The Environmental Protection Agency (EPA) official all-electric range for the Fisker Karma is 32 mi under the agency's five-cycle tests using varying driving conditions and climate controls. EPA's estimated energy consumption is 65 kWh per 100 miles (1462 kJ/km). The total range with a full tank of gasoline and a fully charged battery is 230 mi. EPA's official rating for combined city/highway fuel economy in all-electric mode is 52 miles per gallon gasoline equivalent (MPG-e) (4.5 L gasoline equivalent/100 km; 62 mpg-imp gasoline equivalent). The EPA rating in gasoline-only mode is 20 mpgus.

The German Technical Inspection Association (TÜV) found through independent tests that the Fisker Karma has an all-electric range of 83 km in stealth (all-electric) mode. TÜV found that in charge-sustaining sport mode the Karma achieves a fuel economy of 26 mpg (9.2 L/100 km).
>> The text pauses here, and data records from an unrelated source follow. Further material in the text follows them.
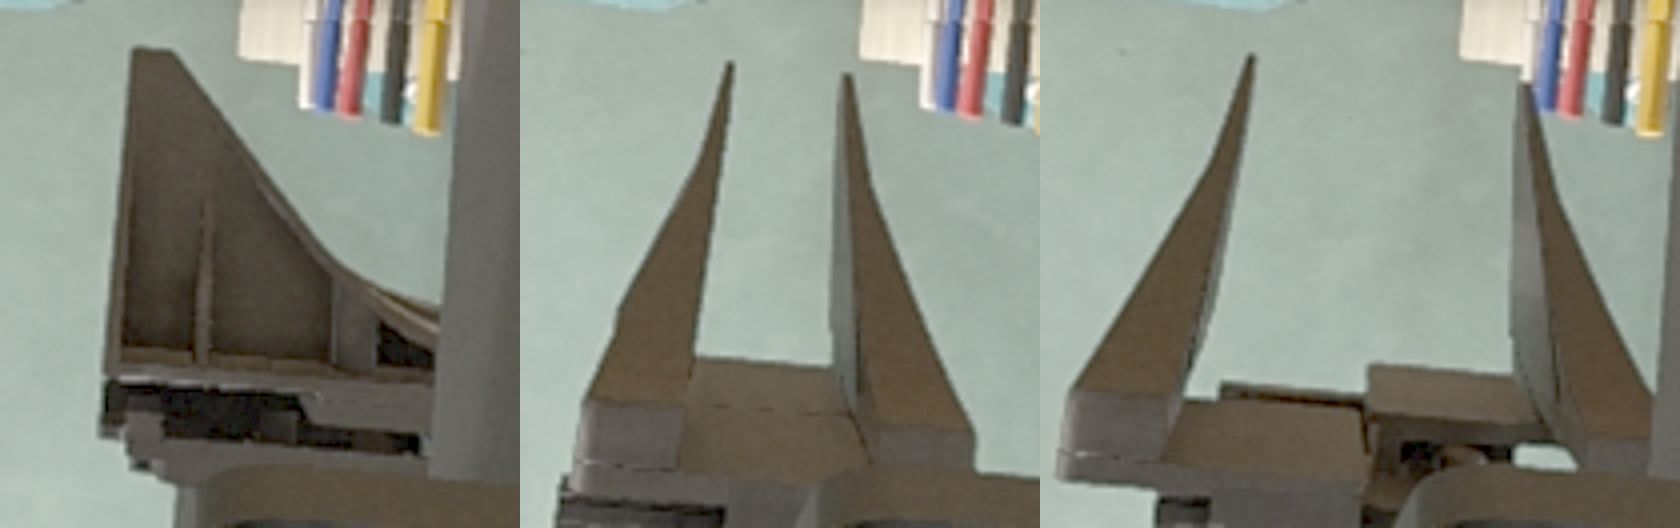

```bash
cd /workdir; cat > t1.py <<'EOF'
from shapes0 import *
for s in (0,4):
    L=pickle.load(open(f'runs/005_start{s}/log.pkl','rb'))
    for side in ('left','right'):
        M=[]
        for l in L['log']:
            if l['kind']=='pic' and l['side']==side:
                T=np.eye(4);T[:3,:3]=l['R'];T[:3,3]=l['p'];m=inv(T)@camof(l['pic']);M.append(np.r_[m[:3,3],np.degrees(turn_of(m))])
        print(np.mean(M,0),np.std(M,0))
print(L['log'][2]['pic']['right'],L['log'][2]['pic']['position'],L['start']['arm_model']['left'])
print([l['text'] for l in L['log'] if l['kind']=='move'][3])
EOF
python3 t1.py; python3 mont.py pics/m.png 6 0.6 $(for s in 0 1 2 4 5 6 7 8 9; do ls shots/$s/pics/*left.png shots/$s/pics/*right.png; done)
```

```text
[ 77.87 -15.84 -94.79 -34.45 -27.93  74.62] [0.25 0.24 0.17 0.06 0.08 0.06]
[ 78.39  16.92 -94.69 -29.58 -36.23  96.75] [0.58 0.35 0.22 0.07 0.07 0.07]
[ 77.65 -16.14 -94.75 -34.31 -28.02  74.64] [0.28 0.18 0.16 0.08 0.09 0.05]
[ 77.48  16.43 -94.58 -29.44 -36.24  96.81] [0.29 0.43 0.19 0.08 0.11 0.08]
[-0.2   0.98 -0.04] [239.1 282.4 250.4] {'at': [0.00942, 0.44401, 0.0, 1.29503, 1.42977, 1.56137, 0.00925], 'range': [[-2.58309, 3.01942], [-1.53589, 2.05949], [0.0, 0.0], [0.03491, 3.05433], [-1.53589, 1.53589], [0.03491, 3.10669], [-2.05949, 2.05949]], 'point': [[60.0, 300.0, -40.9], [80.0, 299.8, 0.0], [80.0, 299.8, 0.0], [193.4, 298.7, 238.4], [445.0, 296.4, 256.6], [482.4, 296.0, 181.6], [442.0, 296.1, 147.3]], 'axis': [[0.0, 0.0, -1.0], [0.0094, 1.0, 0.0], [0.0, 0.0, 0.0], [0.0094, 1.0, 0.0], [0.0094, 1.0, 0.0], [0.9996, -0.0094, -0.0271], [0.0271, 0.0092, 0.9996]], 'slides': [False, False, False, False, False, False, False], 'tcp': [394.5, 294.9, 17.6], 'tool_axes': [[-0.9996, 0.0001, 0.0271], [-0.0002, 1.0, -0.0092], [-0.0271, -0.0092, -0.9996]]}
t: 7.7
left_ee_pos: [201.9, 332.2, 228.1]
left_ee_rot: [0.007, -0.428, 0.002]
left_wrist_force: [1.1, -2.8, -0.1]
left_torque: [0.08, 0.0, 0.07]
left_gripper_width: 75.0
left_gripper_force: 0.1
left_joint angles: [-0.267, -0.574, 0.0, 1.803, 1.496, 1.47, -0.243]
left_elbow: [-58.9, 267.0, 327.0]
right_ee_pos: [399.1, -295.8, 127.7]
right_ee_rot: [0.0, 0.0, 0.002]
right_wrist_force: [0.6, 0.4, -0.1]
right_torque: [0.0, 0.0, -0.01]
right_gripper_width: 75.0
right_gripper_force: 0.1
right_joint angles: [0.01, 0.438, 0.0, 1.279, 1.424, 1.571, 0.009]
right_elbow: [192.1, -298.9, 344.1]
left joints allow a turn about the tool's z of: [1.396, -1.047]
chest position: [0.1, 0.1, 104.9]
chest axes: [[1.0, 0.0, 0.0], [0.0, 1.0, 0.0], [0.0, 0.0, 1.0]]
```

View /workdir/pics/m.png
The combined fuel economy was rated at 112 MPG-e (2.1 l/100 km equivalent) and the emissions level is 51 g/km CO_{2}.

==Production and delivery==
Fisker Automotive and Valmet Automotive reached agreement in 2008 to manufacture the Karma in Uusikaupunki, Finland, with the final assembly contract signed by both parties on November 13, 2008.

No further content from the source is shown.